Aseptic bone necrosis is often seen in the early and middle stages following hip surgery, typically linked to either reduced blood flow to the femoral head or heat damage incurred during the operation
[89]. Zustin et al.
[89] conducted a histological analysis of 123 bone–implant samples from various resurfacing endoprostheses systems, including ASR™ by DePuy Orthopaedics, BHR™ by Smith & Nephew, Cormet™ by Corin Group, Durom™ by Zimmer Inc., and ReCap™ by Biomet Inc. These samples were collected from patients who had diagnoses other than osteonecrosis prior to surgery. The study found that osteonecrosis occurred in 88% of the cases, often linked with periprosthetic fractures. Of the revisions examined, 85 were due to periprosthetic fractures, with 60% of these fractures exhibiting complete bone necrosis near the fracture line, which are thus classified as post-necrotic fractures. Additionally, 8% of the revisions were due to the loosening of the acetabulum, and the remaining 23% were for various other reasons, including groin pain related to the femoral component. The majority of bone–implant specimens analyzed displayed extensive aseptic necrosis histologically, identified as the reason for 46% of all failures, particularly those linked to post-necrotic periprosthetic fractures and the collapse of the femoral head
[90]. Steiger et al.
[91] reported that, excluding infections, the leading causes for the primary revision following HRA are hip fractures (43%), loosening/lysis (32%), metal allergic reactions (7%), and pain (6%). Therefore, in cases involving serious postoperative complications, the primary revision focused on the femoral component accounts for 62% of all such revisions in the procedures mentioned
[91].
ReCap™ is the only fully porous-coated femoral component currently available. The seven-year follow-up study carried out by Gross
[92] suggested that cementless femoral fixation with a short epiphyseal stem may be a viable alternative to the cement fixation of HRA and pointed out that a study on a larger number of patients should be warranted.
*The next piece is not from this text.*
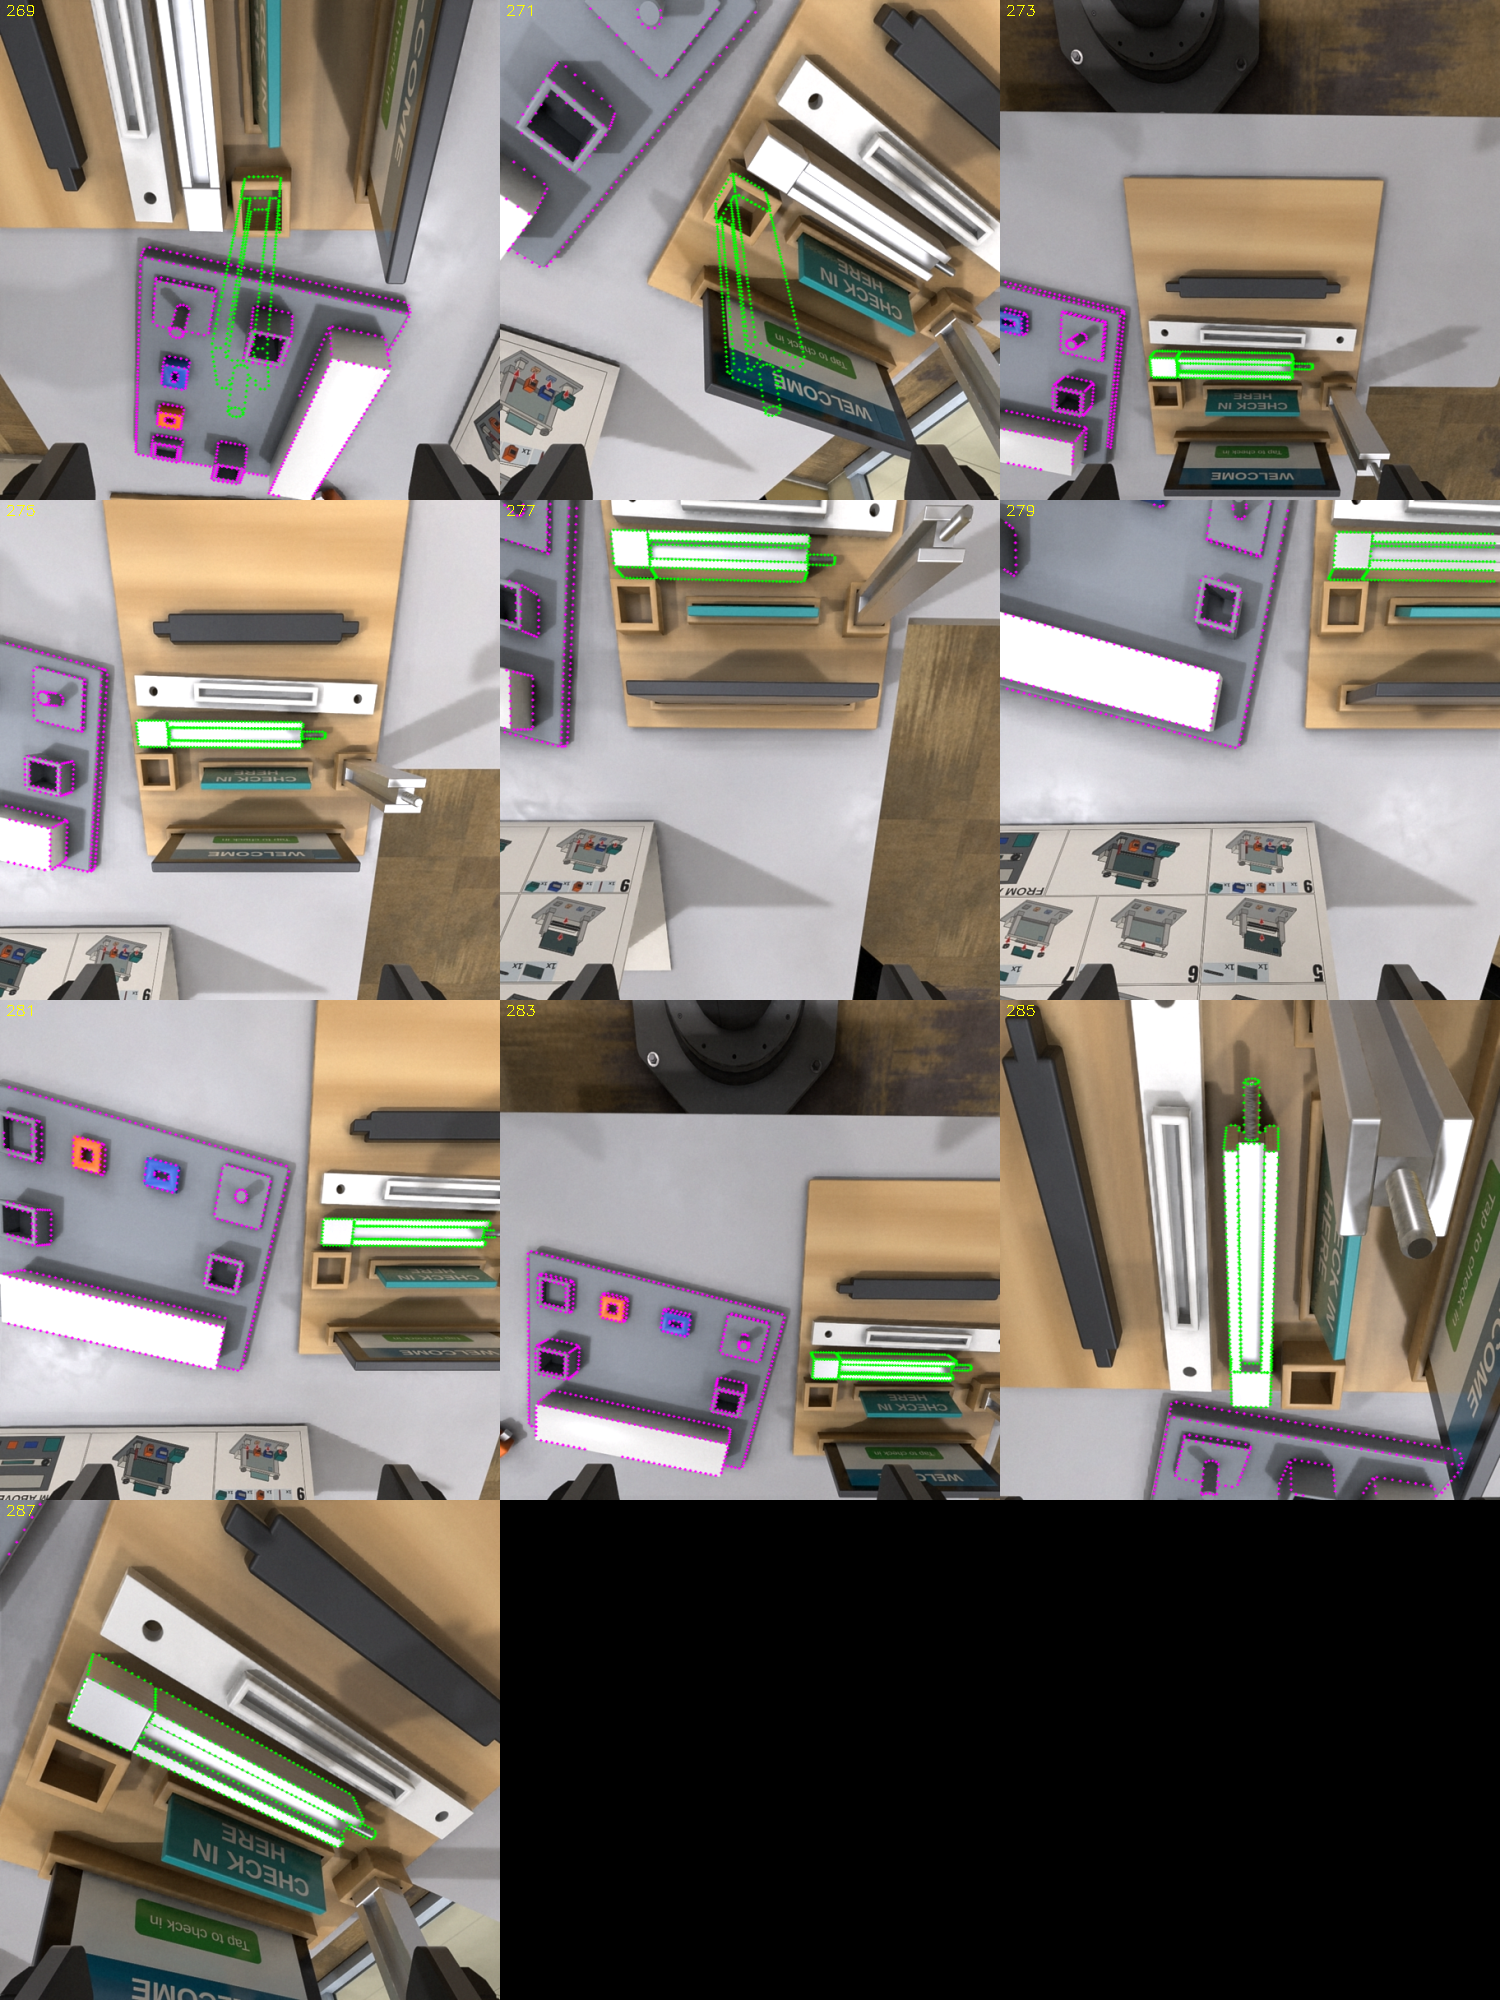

In Figure 1, the roentgenogram of a patient (female, 52 y.o.) with a perceived limp requiring a cane for ambulation, showing the loosening and fracture at the femoral neck that occurred after one month.
Figure 1. Anteroposterior radiographs demonstrating the Birmingham Hip Resurfacing system in situ (a) with femoral component loosening and (b) femoral neck fracture after one month (from authors' collection).
It should be noted that the cementless femoral fixation applied in the ReCap™ using a porous coating with sintered beads allows only shallow ingrowth of bone tissue into the pore space of the coating, and this requires the use of a short epiphyseal stem to ensure the proper fixation of the cap. Further studies
[93][94] justify the validity of striving for more biomimetic bone ingrowth fixation methods in the case of the femoral component of hip resurfacing versus non-biomimetic approaches in terms of the cemented fixation methods.